Although section 52 is usually thought of in terms of consumer protection, it is not limited to these circumstances. Section 2 applies to representations made in commercial transactions, for example during negotiations between franchisers or for the sale of a business.
[edit] Remedies
If a person has suffered loss or damage as a result of another person's misleading or deceptive conduct, then they can bring an action against that other person to recover the amount of the loss or damage under section 82, apply for other orders (such as orders to rescind or modify a contract) under section 87, or in relevant circumstances apply for an injunction under section 80.
According to section 75B, victims can bring actions not only against the direct perpetrators of the conduct, but also any person who aided or abetted the conduct, has conspired to effect the conduct, or has been in any way knowingly involved with the conduct. For example, when a corporation has engaged in misleading or deceptive conduct, a victim is often also able to bring actions against the directors of that corporation. Unlike in normal circumstances, a person needs to be knowingly or intentionally involved with the conduct in order to fall within the definition in section 75B.

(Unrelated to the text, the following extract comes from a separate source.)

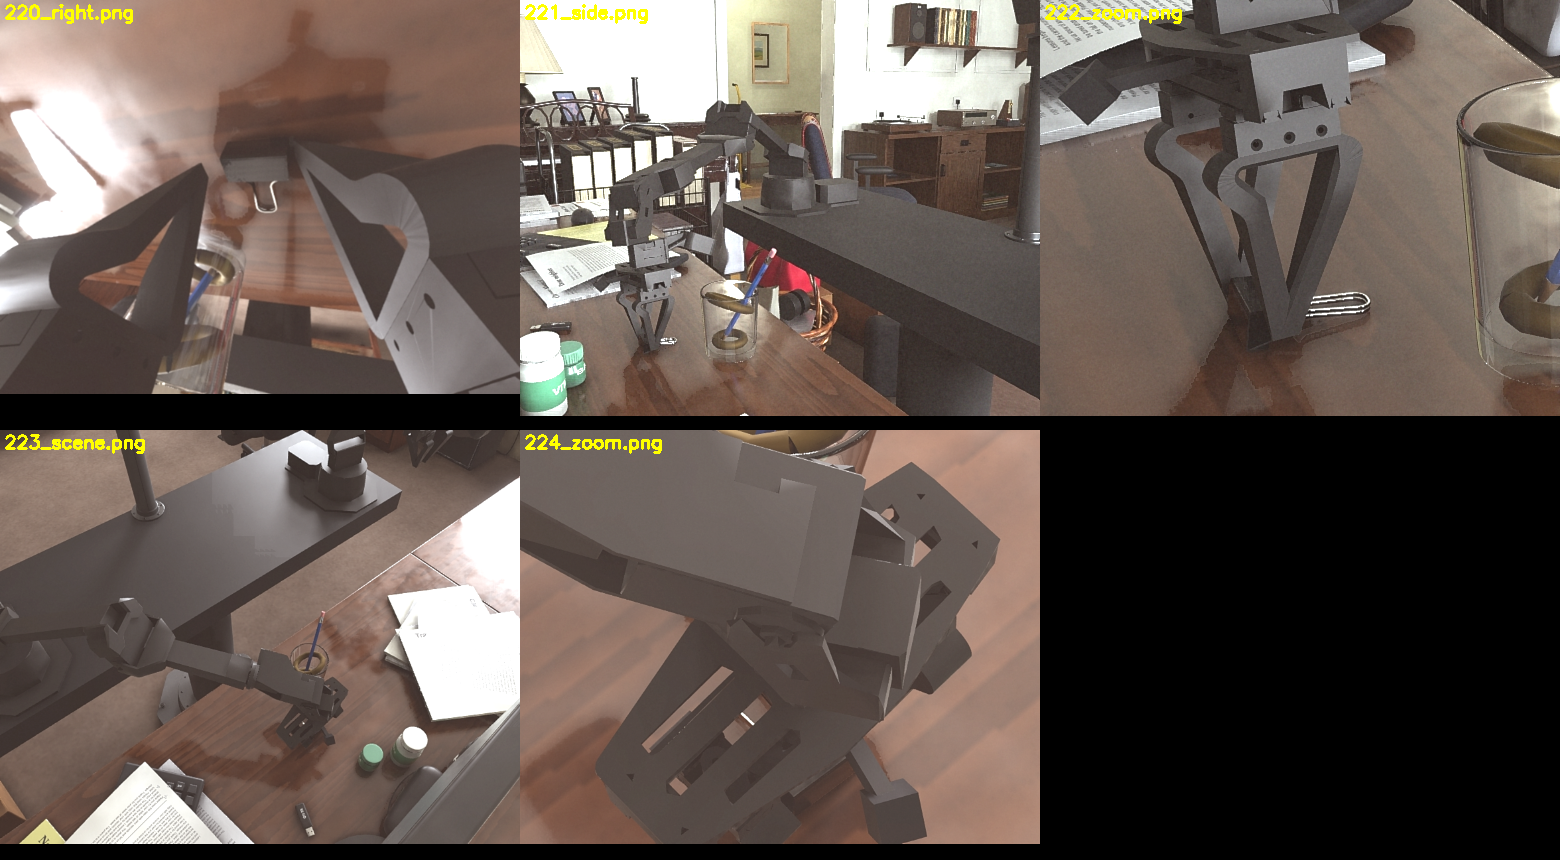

The Australian Competition and Consumer Commission (ACCC) is empowered to intercede on behalf of victims of misleading and deceptive conduct, and can apply for orders under section 87 or injunctions under section 80. The ACCC will often seek orders which compel people or companies who have engaged in misleading or deceptive conduct to publish public apologies for their actions.
[edit] Damages
A victim of misleading or deceptive conduct is only entitled to damages if they have suffered loss or damage as a result of the conduct. The measure of loss or damage here is generally the same as it is in contract law or tort law. According to section 82(1B), which was introduced in 2004, if a victim contributed to the loss or damage that they suffered, then the court can reduce the amount of damages that they are awarded, in a similar fashion to the reduction of damages in a negligence claim if the plaintiff is guilty of contributory negligence. However, if the person engaging in the conduct intended to mislead or deceive, or was fraudulent in their conduct, then the courts cannot reduce the damages.
There is a limitation period of six years on actions for damages, according to section 82(2).
[edit] Section 87 orders
A victim can apply for orders under section 87 if they have suffered, or are likely to suffer, loss or damage as a result of misleading or deceptive conduct. A victim is not entitled to section 87 orders in the same way that they are entitled to damages, or in the same way that they would be entitled to equivalent orders under applicable common law doctrines, such as misrepresentation. Granting such orders is at the discretion of the court, and can only be granted if the court thinks that the order will compensate the victim for their loss or damage or prevent any (further) loss or damage. For example, a court may refuse to grant an order rescinding a contract if restitutio in integrum (restoration to original condition) is not possible.
The measure of loss or damage here may be different than the measure for damages under section 82. Some cases have suggested that since section 87 is not just about recovering monetary loss, then the measure should be broader. However, other cases consider that the same measure of loss or damage should be used.
There is also a limitation period of six years on actions for section 87 orders, according to section 87(1CA).